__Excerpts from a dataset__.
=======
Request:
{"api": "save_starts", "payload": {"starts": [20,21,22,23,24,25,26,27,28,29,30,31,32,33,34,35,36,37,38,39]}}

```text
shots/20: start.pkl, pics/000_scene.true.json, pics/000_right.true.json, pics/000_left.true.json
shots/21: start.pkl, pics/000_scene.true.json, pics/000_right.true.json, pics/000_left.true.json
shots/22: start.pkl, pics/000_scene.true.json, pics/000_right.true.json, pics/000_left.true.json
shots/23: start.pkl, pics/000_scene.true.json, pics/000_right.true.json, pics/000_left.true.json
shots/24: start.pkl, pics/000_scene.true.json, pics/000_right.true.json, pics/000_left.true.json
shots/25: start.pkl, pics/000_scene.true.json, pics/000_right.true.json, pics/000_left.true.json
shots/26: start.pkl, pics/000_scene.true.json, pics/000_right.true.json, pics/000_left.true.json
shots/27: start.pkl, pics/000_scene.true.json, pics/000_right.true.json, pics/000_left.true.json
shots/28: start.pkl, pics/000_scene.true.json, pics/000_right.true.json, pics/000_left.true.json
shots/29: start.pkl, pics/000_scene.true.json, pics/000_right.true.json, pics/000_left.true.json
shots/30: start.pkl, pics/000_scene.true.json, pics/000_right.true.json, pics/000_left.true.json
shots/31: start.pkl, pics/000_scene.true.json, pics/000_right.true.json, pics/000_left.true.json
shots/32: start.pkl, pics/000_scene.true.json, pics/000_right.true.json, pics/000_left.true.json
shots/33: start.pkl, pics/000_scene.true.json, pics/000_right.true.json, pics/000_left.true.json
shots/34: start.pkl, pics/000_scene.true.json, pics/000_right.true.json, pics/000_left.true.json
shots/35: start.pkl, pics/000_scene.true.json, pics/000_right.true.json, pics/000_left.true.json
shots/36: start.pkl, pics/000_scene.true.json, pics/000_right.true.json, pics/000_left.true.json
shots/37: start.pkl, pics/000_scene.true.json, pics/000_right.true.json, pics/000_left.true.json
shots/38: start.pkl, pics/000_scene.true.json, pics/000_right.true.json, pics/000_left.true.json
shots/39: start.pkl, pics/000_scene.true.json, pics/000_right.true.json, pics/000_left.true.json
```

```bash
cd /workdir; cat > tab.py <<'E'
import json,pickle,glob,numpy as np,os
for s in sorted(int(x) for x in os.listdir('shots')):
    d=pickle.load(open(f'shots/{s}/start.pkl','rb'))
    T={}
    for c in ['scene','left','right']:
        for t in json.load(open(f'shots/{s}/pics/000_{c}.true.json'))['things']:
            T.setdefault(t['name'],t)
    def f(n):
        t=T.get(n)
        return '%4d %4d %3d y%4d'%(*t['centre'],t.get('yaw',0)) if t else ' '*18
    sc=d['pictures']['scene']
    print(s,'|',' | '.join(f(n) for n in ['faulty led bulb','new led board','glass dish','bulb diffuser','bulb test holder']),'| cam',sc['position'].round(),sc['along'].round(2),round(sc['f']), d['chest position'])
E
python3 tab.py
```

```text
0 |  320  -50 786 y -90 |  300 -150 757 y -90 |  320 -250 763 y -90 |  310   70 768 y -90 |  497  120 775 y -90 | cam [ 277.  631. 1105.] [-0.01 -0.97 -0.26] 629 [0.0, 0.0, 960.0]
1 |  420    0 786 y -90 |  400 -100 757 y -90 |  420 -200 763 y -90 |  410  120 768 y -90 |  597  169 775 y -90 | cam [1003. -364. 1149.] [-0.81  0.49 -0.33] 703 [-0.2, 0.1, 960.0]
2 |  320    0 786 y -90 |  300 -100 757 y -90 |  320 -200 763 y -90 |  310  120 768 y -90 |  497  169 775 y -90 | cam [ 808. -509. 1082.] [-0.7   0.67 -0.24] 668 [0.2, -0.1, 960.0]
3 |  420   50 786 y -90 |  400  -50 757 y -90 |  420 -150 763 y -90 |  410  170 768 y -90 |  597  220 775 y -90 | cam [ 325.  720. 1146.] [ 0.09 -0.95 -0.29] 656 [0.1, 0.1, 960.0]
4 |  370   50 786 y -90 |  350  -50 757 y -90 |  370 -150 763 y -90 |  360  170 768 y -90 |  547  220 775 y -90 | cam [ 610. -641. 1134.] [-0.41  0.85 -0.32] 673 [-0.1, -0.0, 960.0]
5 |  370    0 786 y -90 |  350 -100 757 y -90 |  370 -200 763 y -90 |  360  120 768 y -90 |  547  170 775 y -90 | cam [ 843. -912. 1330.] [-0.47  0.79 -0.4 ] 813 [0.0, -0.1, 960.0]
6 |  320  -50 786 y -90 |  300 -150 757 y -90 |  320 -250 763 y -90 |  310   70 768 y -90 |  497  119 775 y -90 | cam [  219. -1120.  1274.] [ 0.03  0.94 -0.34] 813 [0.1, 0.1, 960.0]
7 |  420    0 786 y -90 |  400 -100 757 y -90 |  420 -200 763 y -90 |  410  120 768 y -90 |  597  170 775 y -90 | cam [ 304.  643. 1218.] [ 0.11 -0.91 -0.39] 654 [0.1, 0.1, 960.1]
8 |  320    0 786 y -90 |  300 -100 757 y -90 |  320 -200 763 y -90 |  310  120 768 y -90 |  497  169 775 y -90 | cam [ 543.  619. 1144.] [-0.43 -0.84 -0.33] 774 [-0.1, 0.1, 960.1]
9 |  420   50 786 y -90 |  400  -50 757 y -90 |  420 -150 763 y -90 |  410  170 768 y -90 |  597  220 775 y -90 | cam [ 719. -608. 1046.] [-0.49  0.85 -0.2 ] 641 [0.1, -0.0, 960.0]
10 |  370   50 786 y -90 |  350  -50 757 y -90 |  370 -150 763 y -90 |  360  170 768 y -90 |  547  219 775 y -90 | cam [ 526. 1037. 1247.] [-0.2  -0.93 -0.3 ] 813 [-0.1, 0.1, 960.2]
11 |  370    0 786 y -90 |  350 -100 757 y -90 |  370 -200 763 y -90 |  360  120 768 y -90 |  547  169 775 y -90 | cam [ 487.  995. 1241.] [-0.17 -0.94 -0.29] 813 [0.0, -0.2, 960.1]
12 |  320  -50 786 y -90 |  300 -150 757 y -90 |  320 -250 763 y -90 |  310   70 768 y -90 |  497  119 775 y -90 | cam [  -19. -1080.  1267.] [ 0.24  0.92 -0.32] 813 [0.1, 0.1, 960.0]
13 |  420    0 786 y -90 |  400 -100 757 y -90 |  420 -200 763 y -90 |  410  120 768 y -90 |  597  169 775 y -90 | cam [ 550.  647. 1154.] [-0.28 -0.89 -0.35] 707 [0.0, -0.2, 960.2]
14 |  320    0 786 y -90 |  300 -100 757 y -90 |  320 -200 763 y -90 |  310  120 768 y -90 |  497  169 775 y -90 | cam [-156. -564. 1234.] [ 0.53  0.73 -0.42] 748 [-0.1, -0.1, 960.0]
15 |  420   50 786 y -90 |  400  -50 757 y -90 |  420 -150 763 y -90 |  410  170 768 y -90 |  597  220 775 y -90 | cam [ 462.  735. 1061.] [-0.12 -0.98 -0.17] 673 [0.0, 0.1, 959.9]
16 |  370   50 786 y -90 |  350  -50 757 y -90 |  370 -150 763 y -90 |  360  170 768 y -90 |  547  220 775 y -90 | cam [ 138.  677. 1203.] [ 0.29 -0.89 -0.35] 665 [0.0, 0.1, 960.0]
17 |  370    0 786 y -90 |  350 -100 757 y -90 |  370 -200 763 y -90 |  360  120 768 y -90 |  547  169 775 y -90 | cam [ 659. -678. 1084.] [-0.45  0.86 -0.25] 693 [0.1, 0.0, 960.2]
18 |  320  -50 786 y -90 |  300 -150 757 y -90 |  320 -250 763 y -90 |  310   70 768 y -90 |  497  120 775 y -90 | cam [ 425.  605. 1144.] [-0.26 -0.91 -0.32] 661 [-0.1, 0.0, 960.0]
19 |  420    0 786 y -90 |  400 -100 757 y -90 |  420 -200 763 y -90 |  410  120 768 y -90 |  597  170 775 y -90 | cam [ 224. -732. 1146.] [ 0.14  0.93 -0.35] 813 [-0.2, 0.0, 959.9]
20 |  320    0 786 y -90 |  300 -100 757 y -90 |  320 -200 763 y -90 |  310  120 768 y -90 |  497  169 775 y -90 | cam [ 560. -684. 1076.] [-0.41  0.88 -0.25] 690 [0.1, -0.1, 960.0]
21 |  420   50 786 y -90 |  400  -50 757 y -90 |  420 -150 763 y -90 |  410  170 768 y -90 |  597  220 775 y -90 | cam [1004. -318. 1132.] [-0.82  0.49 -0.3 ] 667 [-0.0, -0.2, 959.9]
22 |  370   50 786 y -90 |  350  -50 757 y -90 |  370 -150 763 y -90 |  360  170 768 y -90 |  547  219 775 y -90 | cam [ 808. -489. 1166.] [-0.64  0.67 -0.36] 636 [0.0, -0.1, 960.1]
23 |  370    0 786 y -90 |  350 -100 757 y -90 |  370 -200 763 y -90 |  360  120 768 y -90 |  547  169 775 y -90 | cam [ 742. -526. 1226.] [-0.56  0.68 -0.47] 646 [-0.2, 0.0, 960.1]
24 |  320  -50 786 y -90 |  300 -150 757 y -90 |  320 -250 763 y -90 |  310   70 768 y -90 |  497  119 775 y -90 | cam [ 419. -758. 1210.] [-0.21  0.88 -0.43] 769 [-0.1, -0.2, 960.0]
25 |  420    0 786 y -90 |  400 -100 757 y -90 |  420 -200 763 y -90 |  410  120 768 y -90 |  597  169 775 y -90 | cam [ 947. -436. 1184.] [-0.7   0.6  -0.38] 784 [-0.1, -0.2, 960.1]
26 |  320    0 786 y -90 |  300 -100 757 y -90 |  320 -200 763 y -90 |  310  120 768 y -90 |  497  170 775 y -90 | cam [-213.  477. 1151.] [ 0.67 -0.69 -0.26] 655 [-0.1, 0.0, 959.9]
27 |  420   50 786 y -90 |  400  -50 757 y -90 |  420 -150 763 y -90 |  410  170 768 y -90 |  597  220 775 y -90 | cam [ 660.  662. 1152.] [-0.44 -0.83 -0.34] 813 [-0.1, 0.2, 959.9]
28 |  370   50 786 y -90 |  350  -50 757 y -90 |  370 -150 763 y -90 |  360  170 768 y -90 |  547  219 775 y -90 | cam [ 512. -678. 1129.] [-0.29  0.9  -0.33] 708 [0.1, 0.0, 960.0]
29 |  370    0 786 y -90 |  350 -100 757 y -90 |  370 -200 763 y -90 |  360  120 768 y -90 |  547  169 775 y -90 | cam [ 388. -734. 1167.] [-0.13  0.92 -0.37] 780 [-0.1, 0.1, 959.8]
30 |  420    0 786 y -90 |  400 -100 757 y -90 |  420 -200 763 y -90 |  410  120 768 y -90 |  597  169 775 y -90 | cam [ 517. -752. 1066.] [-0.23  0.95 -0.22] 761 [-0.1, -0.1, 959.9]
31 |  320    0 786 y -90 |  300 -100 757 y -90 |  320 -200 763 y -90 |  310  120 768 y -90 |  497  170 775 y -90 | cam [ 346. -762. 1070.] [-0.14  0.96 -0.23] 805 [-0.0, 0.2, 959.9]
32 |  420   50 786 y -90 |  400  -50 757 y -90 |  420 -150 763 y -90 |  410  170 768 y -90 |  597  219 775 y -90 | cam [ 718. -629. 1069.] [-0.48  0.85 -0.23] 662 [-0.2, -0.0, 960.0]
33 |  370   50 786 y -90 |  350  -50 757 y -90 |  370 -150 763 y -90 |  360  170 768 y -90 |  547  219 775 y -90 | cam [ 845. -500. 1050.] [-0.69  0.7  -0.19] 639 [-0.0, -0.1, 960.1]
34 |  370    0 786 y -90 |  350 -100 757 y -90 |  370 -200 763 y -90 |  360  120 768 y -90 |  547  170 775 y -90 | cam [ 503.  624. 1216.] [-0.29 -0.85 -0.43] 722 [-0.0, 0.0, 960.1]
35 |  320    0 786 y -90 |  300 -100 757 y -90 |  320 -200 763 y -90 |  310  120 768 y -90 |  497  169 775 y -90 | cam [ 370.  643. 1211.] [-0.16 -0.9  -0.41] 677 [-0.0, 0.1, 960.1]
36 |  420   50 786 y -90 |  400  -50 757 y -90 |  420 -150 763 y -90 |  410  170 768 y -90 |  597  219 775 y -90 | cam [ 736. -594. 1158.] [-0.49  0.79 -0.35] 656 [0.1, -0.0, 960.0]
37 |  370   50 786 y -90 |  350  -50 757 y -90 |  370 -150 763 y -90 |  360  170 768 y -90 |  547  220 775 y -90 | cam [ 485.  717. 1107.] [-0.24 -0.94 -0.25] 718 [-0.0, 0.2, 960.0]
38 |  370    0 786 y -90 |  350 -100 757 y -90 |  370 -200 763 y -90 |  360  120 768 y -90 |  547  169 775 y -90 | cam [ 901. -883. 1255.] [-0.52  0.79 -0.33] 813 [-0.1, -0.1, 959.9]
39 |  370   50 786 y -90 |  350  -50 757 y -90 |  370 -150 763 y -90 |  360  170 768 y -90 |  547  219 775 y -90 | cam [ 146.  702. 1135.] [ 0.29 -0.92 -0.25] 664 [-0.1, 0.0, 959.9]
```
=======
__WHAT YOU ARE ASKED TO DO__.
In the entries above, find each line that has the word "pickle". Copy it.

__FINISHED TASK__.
import json,pickle,glob,numpy as np,os
    d=pickle.load(open(f'shots/{s}/start.pkl','rb'))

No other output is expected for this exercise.